From 1908 to 1912 he completed his first apprenticeship at the Leipzig publisher CG Röder, after which Lipus studied painting and graphics at the Leipzig Academy of Graphic Arts , with Alois Kolb among others . During the First World War he worked as a trench draftsman and received a prize from a competition for a war memorial sheet. He graduated after the end of the World War, from then on he worked as a freelance graphic designer, bookplate and landscape and portrait painter and became a permanent employee of the Leipziger Illustrierte Zeitung .

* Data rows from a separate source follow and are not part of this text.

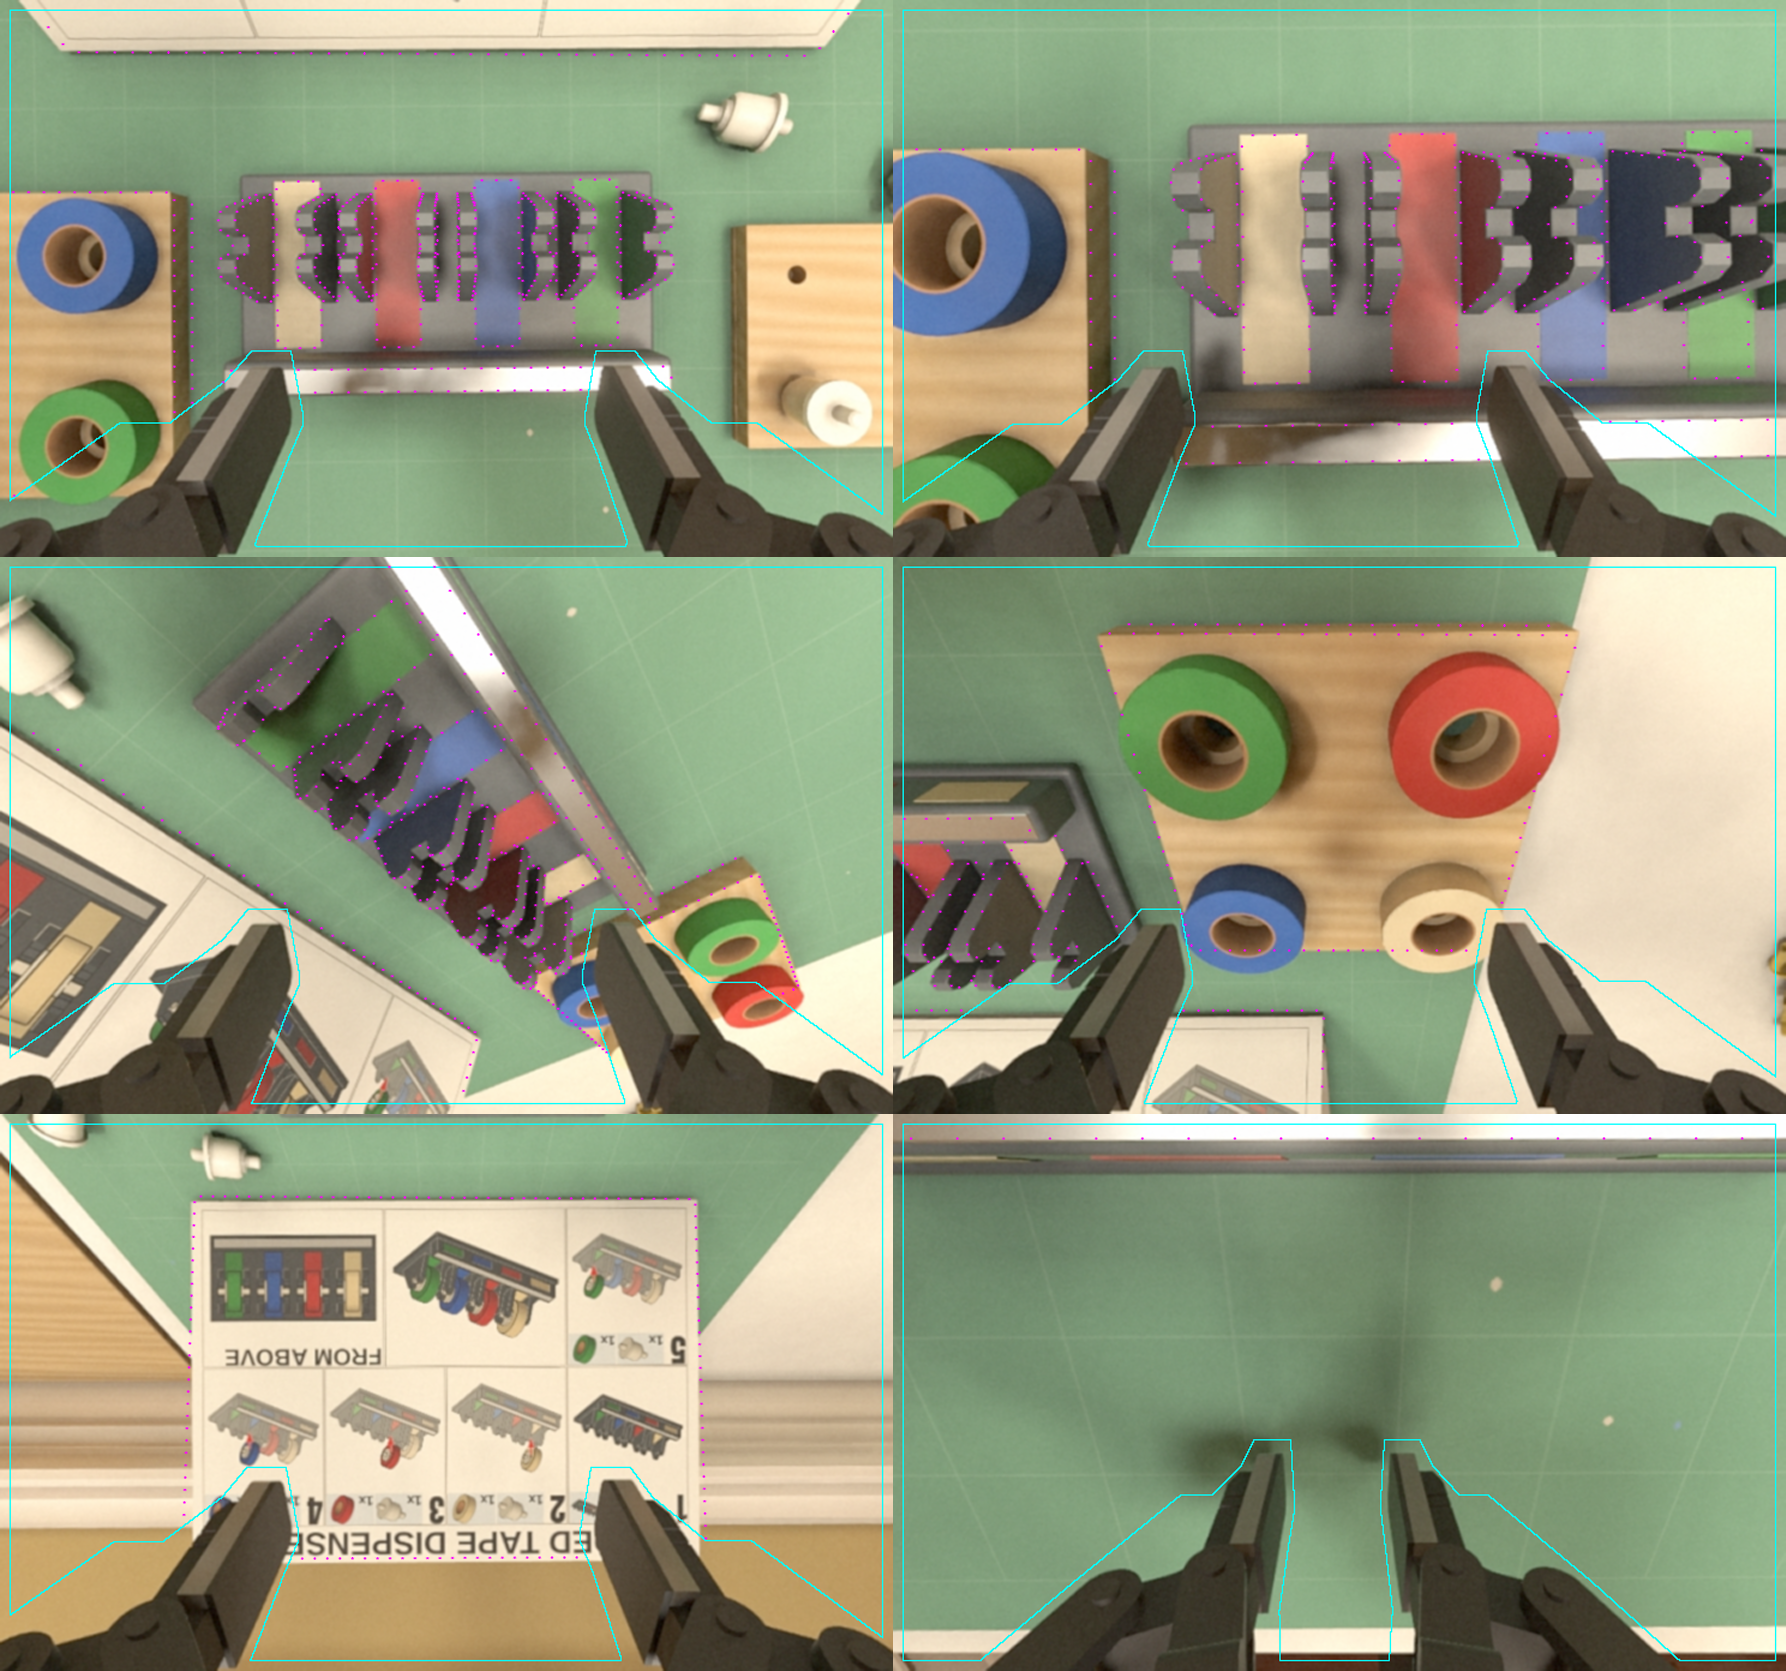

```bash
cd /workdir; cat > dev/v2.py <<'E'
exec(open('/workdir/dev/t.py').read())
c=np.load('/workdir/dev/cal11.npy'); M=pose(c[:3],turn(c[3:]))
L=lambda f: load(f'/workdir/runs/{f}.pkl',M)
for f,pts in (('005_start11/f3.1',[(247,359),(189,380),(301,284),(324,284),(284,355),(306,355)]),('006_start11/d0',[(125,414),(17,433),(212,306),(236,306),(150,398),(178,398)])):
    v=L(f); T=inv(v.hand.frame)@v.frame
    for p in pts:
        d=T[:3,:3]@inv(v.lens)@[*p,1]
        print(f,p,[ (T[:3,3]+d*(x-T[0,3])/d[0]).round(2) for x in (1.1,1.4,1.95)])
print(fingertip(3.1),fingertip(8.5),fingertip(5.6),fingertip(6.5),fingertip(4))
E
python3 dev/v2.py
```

During the Nazi era, Lipus was regularly represented at the annual exhibitions in the Munich House of German Art . During the Second World War he was initially integrated as a painter in a war reporter company, before he was assigned as a war painter to an army propaganda company from 1942 , the "squadron of visual artists" of the Propaganda Operations Department in Potsdam , which is directly under the command of the Wehrmacht . His propaganda images glorifying war are among the best-known examples of this genre . It created works such as "armored fighting" , "Fighter" , "German artillery on the rise" , "German Sergeant after street fight" , "The Russian steppe" , "drone aircraft" , "In the firing position" , "the task force" . Between 1941 and 1944 he was represented with 20 pictures at the " Great German Art Exhibition " and thus the most productive painter of propaganda pictures of that time. The buyers of the works included Adolf Hitler (2), Joseph Goebbels (6) and Albert Speer (1). In 1943 he lost his studio and most of his works. In 1944 he was represented at the art exhibition of the Reichsführer SS in Breslau " German Artists and the SS ".

After 1945 he was still working as a book illustrator for the Volk und Wissen publishing house and as a press illustrator without much success

Web links

Individual evidence

  1. Harry Waibel : Servants of many masters. Former Nazi functionaries in the Soviet Zone / GDR. Peter Lang, Frankfurt am Main et al. 2011, ISBN 978-3-631-63542-1 , p. 203.